Rural India faces stark land inequality: 46% households landless
Rural India faces stark land inequality: 46% households landlessA new study by the World Inequality Lab (WIL) highlights the inequalities in land ownership across rural India, with the top 10 per cent of households controlling 44 per cent of the land.
The report, titled Land Inequality in India: Nature, History, and Markets, also revealed that the top 5 per cent own 32 per cent of land, while a staggering 46 per cent of rural households remain landless.

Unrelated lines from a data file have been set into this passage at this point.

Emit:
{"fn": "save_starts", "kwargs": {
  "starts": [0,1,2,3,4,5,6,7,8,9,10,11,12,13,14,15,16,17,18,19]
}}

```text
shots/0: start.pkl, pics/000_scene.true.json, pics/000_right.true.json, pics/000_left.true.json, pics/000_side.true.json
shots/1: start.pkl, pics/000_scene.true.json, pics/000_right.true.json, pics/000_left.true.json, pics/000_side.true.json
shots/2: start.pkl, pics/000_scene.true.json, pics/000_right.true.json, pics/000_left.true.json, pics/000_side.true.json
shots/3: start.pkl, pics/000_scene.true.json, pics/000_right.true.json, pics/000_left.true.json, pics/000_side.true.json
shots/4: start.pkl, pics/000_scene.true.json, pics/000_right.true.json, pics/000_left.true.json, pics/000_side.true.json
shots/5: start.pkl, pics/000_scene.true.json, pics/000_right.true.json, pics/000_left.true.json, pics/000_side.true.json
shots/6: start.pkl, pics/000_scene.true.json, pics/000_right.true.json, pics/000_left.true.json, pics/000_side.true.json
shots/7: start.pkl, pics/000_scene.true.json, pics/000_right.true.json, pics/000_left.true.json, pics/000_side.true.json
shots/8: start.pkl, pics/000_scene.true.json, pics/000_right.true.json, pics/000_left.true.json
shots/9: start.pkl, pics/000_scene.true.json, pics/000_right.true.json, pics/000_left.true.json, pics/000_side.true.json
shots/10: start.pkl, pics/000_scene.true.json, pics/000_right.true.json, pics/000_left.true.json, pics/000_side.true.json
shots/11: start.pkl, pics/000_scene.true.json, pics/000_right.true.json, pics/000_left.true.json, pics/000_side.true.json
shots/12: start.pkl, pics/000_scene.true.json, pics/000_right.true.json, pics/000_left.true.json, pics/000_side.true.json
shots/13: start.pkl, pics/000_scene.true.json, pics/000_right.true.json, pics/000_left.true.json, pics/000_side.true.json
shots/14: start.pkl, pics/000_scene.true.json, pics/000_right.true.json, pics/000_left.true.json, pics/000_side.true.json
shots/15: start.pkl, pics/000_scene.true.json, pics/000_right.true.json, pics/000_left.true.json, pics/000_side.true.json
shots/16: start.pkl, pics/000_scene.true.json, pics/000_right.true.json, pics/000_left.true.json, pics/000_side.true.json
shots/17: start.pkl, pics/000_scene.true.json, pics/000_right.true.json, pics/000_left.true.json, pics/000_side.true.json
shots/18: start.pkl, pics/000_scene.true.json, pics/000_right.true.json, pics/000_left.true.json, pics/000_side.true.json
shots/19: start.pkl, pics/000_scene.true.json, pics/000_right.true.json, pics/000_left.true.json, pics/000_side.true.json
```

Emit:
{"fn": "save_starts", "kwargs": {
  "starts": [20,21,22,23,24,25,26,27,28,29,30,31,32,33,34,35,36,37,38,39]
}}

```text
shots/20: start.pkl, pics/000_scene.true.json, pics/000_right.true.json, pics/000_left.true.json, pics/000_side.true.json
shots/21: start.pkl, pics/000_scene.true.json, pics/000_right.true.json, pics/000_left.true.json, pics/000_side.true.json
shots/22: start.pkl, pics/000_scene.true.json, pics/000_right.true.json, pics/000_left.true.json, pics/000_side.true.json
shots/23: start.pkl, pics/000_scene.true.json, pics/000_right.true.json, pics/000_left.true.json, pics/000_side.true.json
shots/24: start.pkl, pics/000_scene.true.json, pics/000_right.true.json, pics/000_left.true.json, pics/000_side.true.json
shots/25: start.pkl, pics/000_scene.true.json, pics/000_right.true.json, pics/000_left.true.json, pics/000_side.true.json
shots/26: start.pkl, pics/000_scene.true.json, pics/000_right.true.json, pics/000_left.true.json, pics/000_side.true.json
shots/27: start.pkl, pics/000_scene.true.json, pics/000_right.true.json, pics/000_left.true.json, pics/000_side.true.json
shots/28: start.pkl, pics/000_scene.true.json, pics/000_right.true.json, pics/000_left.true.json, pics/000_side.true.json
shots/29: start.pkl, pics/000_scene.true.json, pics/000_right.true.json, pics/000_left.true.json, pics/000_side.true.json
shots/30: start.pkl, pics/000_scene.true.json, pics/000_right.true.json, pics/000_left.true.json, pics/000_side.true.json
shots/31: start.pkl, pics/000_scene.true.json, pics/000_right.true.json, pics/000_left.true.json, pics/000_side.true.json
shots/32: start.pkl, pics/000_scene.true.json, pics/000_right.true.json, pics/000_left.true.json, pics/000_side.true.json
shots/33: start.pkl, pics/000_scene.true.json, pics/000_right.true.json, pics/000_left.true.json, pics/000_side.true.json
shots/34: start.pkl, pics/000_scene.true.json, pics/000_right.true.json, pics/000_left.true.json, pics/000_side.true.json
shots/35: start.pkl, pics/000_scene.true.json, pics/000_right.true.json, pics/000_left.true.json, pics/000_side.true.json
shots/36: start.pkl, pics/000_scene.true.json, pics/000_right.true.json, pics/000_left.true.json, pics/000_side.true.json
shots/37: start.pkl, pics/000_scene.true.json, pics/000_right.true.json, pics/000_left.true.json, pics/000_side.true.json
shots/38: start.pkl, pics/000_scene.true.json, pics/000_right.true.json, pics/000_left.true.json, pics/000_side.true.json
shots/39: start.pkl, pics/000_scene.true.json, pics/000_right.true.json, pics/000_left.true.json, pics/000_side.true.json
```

The paper draws on one of the largest datasets on land ownership in India, covering around 650 million people across 270,000 villages. The findings underscore the depth of rural land concentration, with the top 1 per cent of landowners holding 18 per cent of all rural land.
According to the study, the average village land Gini (an index measuring landholding inequality) reaches 71 when landless households are included, and 46 per cent of rural households are landless.
In some villages, a single landowner controls more than 50 per cent of the agricultural land, highlighting the extreme disparities that persist.
The World Inequality Lab (WIL) is a research laboratory based primarily at the Paris School of Economics (PSE).
The data reveals that agricultural productivity is often strongly linked to greater land inequality. "Villages with more favorable agro-ecological conditions tend to exhibit greater land concentration, increasing the share of land controlled by large landowners," the authors noted.
The study finds that villages under British colonial rule tend to have higher land inequality compared to those that were under Indian rulers. This, the paper argues, is a legacy of colonial land policies that continue to affect modern-day land distribution in rural India.
"Villages with higher shares of Scheduled Castes and Scheduled Tribes tend to exhibit higher rates of landlessness, reflecting the enduring role of social hierarchies in structuring access to productive assets," the study concludes.
The paper argues that market access does not fully eliminate historically rooted inequalities. "Proximity to towns, roads, and markets appears insufficient to overturn deeply embedded patterns of land inequality shaped by natural conditions and institutional history," the paper said.